Timeless vs Real Time

If I were a book, you will put me in a bookshelf after you’ve read me. Later, I’ll probably lie in an attic and find my way to a library. My life would span a few decades, or even more. If I’m exceptionally good, I’ll be a timeless classic.

If I were your personal diary, I will probably last your lifetime, even if you stop using me after a while. You’ll keep me under lock and key, and no one else will read it. You will always treasure me.

If I were a real greeting card, you must have looked at me fondly, caressed me as if I were precious.

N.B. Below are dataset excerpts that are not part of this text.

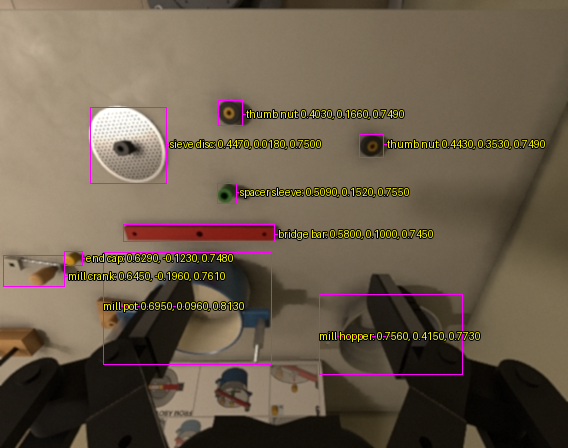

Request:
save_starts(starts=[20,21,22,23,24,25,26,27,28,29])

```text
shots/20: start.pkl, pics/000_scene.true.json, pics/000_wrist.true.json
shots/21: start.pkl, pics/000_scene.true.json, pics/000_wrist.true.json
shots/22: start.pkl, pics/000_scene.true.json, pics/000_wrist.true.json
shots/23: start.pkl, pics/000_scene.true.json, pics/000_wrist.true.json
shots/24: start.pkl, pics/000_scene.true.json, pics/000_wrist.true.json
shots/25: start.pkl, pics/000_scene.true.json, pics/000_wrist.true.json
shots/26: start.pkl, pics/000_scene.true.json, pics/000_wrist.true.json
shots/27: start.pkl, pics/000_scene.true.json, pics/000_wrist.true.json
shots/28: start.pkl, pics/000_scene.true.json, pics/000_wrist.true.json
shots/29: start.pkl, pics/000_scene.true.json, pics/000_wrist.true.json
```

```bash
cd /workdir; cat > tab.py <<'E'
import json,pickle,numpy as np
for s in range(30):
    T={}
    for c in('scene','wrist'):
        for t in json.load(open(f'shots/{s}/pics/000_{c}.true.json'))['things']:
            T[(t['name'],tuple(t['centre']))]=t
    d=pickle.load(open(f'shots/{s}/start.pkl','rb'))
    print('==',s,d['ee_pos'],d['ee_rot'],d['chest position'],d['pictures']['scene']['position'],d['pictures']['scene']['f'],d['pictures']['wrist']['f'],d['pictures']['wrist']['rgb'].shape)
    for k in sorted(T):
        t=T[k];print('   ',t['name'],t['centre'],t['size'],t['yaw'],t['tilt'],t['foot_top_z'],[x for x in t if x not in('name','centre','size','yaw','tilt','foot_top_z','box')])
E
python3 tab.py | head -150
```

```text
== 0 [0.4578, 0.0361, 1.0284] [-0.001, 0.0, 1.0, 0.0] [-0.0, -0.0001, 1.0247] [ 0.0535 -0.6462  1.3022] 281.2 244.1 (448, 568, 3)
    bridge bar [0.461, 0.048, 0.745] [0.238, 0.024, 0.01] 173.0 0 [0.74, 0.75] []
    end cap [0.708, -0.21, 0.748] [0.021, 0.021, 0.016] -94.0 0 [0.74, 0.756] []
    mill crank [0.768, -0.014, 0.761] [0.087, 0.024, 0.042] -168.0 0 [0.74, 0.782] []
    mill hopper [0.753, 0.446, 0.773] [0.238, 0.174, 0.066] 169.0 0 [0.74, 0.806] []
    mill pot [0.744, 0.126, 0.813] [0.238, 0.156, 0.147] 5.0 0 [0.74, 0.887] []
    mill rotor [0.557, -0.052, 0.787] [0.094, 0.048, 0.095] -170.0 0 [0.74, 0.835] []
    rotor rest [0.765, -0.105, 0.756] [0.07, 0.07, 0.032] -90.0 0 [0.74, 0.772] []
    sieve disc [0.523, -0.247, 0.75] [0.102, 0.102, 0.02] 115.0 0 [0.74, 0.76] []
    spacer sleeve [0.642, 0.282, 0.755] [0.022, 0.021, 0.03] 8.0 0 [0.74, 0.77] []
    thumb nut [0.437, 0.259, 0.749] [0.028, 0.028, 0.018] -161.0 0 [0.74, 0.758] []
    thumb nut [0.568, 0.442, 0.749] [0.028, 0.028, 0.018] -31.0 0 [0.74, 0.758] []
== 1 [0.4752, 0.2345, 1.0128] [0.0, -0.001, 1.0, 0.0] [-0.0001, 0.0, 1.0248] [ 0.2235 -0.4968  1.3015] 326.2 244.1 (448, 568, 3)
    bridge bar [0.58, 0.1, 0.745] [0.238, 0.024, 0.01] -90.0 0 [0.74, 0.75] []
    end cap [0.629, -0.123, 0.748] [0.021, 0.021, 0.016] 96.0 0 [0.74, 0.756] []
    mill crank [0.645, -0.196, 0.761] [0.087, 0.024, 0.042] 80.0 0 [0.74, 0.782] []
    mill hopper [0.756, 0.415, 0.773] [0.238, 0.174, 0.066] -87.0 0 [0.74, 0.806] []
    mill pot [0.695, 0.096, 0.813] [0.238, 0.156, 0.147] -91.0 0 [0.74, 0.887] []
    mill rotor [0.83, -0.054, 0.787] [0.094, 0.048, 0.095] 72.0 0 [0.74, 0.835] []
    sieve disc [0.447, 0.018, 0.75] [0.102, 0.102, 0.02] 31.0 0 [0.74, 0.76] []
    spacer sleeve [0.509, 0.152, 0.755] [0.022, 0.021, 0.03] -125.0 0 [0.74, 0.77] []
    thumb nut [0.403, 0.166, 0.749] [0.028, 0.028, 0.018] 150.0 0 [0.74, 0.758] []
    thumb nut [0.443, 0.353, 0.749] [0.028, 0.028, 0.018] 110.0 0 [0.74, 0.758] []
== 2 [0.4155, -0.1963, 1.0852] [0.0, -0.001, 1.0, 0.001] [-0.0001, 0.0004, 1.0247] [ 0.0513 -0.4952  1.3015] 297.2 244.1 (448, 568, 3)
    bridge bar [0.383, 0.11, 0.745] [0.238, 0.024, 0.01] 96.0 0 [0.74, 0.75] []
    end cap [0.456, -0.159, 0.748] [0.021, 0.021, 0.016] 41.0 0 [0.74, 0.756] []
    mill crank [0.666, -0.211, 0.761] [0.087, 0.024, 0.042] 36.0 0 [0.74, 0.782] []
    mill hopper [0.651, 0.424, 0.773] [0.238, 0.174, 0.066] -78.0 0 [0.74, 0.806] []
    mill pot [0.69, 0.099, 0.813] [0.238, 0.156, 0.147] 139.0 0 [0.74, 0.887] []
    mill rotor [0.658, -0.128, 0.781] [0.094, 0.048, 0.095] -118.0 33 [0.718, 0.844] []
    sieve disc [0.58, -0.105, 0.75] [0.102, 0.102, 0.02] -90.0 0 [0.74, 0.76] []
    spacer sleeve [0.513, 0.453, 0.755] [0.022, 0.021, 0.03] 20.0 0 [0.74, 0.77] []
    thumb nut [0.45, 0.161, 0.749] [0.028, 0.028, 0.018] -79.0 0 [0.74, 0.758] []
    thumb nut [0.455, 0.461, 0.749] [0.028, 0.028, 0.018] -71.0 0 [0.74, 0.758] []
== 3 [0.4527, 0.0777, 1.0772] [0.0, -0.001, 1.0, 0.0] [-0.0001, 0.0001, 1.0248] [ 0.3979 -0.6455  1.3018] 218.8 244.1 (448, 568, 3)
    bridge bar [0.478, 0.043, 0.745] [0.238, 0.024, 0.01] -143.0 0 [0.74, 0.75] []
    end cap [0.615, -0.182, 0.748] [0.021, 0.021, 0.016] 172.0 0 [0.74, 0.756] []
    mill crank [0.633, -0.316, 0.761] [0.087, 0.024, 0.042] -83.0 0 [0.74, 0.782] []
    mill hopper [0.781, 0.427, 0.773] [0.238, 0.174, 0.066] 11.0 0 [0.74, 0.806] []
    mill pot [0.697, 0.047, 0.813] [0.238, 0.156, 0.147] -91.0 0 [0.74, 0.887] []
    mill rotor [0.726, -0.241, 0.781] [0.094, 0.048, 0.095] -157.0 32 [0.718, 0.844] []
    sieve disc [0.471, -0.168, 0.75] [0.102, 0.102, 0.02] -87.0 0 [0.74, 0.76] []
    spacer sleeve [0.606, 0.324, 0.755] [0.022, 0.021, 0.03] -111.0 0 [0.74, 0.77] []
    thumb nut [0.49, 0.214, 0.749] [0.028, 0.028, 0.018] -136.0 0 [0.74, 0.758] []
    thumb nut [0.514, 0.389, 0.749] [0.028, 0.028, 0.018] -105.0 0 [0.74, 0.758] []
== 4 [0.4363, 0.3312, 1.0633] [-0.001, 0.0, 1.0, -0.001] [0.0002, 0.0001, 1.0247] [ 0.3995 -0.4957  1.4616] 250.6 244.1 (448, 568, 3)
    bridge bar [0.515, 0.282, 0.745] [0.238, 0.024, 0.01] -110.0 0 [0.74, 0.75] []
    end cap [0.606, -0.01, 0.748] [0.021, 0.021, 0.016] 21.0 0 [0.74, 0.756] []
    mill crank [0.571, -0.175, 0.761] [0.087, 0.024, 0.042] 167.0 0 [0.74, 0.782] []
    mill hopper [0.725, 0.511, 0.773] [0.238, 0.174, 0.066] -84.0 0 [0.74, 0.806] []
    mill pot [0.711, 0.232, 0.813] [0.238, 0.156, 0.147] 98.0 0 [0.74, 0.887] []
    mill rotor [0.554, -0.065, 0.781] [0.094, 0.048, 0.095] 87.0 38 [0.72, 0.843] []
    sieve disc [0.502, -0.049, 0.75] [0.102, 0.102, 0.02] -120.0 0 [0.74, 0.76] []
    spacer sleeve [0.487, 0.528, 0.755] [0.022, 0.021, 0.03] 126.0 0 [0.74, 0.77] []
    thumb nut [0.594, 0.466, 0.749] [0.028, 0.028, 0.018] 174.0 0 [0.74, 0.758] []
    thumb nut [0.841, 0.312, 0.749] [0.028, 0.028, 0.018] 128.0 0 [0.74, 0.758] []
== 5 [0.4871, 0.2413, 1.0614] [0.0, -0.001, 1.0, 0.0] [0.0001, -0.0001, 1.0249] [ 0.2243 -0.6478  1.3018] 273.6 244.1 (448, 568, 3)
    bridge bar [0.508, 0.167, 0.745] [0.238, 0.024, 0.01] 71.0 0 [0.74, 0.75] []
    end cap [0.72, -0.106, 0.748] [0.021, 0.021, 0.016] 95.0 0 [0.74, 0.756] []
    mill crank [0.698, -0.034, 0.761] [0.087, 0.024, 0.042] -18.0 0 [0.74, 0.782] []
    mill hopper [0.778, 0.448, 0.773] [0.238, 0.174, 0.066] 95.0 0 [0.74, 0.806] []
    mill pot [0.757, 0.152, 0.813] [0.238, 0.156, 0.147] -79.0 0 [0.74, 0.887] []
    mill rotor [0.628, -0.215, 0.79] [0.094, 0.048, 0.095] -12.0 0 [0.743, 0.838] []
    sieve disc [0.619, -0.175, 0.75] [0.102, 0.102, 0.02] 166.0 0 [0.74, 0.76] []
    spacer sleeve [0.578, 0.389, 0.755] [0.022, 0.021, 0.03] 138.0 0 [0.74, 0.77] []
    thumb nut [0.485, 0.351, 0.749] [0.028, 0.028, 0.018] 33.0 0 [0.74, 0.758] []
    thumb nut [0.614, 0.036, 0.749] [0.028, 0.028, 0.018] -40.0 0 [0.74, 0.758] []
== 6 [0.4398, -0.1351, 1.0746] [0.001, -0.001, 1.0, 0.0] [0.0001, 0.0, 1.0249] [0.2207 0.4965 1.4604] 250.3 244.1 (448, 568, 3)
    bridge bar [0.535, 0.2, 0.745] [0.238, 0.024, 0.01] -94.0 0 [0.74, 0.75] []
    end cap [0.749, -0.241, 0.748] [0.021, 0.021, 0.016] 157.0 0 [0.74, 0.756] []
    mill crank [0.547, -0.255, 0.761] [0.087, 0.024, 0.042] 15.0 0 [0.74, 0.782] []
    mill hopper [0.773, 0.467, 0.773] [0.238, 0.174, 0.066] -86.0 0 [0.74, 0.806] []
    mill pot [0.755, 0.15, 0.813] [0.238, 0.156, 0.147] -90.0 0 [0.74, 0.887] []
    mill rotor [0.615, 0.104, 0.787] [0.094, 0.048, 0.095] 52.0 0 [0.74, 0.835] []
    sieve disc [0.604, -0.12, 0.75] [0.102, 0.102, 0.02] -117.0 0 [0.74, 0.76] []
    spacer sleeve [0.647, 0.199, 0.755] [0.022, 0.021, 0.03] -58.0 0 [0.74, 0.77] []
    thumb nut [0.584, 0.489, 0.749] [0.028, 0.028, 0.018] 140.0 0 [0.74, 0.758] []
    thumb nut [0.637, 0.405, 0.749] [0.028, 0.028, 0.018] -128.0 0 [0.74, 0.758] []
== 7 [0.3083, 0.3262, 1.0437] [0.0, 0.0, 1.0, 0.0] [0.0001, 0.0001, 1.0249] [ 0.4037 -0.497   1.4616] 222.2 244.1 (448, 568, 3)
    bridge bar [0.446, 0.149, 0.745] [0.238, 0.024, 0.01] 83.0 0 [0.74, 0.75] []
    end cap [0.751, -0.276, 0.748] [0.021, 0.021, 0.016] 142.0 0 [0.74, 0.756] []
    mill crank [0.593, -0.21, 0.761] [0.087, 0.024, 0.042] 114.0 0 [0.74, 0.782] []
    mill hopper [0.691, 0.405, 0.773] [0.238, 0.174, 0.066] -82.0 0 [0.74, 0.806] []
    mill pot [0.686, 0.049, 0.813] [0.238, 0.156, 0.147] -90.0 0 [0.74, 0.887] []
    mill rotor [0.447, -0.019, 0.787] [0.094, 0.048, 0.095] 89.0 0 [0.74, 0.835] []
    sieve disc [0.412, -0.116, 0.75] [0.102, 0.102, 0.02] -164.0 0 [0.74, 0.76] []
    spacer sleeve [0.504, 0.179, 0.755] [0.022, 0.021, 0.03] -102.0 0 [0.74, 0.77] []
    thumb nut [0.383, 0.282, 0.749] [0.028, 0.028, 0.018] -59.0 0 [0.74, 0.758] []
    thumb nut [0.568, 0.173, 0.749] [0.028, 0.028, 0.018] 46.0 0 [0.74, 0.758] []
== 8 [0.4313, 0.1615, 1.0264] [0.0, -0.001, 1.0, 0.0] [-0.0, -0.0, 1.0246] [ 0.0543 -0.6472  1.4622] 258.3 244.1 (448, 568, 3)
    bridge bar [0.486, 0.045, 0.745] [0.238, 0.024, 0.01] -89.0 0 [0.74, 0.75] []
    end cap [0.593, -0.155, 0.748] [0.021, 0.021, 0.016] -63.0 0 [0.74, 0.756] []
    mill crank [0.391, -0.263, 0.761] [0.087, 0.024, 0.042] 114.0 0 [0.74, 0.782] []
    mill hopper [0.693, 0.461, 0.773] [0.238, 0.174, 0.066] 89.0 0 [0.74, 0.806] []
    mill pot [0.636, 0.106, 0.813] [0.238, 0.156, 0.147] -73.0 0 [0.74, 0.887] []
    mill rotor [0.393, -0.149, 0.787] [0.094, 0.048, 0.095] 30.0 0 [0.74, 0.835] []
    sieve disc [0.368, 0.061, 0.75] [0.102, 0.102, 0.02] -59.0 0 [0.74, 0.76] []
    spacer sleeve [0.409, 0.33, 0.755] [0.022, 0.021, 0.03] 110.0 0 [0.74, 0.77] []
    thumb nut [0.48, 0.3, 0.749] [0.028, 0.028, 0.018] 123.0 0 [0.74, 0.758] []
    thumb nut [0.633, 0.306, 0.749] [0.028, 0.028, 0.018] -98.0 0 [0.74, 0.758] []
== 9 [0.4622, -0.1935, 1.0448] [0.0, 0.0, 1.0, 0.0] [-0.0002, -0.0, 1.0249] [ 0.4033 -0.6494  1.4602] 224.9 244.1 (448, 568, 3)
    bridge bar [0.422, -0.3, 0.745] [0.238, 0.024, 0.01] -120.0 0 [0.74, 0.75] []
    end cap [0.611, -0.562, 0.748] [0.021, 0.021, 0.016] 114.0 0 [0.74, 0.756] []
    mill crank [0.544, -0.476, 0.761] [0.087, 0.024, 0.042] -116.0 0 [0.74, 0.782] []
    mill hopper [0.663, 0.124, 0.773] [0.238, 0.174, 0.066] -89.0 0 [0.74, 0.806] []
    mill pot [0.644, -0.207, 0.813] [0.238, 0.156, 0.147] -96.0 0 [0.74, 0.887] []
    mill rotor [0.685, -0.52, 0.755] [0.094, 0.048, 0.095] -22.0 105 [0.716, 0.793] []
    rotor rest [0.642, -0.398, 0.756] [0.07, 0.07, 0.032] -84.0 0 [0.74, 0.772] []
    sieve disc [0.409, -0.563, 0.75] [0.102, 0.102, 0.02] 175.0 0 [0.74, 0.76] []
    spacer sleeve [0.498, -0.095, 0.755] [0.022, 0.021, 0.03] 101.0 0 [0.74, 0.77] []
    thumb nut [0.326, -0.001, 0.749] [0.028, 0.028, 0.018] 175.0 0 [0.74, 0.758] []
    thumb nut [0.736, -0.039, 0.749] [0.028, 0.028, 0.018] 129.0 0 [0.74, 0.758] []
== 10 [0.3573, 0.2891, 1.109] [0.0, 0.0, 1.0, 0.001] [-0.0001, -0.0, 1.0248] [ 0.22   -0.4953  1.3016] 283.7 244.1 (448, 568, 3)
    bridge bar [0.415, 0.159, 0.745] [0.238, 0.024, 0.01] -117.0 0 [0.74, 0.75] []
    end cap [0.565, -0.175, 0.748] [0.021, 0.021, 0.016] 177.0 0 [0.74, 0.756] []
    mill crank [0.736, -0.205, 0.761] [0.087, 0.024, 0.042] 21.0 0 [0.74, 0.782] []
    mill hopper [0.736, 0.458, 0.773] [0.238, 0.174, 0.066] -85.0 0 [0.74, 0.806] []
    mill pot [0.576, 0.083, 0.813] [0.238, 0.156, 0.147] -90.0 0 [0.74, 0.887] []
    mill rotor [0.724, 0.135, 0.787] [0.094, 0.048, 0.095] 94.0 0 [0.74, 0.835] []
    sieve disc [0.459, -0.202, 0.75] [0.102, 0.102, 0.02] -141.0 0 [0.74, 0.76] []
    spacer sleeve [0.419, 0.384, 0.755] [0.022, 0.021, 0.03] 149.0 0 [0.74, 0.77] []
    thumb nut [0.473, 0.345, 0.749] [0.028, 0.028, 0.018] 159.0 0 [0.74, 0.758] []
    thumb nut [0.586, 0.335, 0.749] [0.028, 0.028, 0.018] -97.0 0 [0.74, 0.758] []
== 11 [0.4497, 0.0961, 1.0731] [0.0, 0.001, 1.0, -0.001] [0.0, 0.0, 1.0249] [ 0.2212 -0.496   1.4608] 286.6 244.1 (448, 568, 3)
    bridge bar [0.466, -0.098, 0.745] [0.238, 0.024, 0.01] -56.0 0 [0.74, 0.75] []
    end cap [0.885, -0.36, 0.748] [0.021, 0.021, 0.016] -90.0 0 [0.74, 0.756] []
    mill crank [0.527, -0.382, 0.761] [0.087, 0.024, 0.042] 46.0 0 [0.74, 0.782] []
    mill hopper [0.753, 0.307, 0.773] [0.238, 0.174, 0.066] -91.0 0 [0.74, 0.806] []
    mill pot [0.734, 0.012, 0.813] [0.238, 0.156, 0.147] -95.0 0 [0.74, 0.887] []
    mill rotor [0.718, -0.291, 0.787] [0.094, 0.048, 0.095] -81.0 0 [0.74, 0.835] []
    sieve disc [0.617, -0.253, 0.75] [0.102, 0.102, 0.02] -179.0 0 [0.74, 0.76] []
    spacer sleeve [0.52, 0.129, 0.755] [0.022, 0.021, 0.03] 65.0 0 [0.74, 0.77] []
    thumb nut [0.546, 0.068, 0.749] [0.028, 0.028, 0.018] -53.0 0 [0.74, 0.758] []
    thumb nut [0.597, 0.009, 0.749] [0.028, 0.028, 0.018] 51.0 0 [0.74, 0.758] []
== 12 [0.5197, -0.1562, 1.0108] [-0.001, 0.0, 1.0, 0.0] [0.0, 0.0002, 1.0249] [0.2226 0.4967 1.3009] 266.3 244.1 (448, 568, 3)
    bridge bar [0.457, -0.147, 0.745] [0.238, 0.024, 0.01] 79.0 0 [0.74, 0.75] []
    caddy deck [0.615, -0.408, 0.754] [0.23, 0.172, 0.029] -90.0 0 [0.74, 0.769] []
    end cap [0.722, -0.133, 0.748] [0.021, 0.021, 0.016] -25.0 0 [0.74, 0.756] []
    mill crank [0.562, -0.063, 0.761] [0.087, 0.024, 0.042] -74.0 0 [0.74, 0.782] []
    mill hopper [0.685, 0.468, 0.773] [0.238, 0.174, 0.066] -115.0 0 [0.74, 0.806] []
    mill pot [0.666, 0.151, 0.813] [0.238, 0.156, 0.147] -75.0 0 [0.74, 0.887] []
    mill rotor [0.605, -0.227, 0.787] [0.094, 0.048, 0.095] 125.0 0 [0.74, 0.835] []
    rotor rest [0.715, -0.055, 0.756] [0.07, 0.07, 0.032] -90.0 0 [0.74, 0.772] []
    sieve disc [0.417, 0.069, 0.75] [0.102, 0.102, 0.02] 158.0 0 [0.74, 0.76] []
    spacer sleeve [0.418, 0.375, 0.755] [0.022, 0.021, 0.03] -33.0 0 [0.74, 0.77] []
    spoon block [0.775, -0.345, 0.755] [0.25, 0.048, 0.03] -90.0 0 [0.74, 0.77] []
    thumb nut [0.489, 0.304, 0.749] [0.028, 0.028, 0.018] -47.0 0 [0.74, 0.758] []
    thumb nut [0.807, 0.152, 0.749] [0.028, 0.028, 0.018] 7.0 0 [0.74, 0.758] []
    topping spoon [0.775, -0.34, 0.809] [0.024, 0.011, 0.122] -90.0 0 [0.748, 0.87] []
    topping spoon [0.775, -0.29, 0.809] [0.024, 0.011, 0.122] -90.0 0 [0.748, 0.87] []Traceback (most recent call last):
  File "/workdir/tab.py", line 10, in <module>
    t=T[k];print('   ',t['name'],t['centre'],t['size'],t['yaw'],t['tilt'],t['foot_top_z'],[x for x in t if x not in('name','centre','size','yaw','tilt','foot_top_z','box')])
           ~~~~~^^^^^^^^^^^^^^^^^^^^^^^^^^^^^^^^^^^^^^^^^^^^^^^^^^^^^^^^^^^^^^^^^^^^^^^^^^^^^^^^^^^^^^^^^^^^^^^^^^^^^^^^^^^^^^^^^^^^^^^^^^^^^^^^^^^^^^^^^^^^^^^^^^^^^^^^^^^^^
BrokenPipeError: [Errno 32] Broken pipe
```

You may not look at me again for many years, but I’ll be stashed away in some drawer of “memories”. Some day, you will enjoy nostalgia going through that drawer.

If I were a photo from your childhood, I will be stuck in some family album. This family album will be a great source of joy during holidays when the whole family is together.


If I were a blog post, I will live for a few years at best. That is, unless my blog is hacked or accidentally wiped out. I will be happy if your children know the name of my blog.

If I were a JPEG, I’d be one among the millions on Facebook or Flickr. Some people you’ve never met in real life may look at me and write comments. If I offend the sensibilities or political opinions of the owners of such social networks, I may be deleted.

If I were an email, my life in your inbox will be a few hours. After you’ve read me, I will be deleted or archived, and forgotten forever.

If I were a status update on a social network, I’ll be real-time, one among many that flow like fallen leaves in your friends river of feeds. If I’m good, I might be “liked”, extending my life by a few more minutes.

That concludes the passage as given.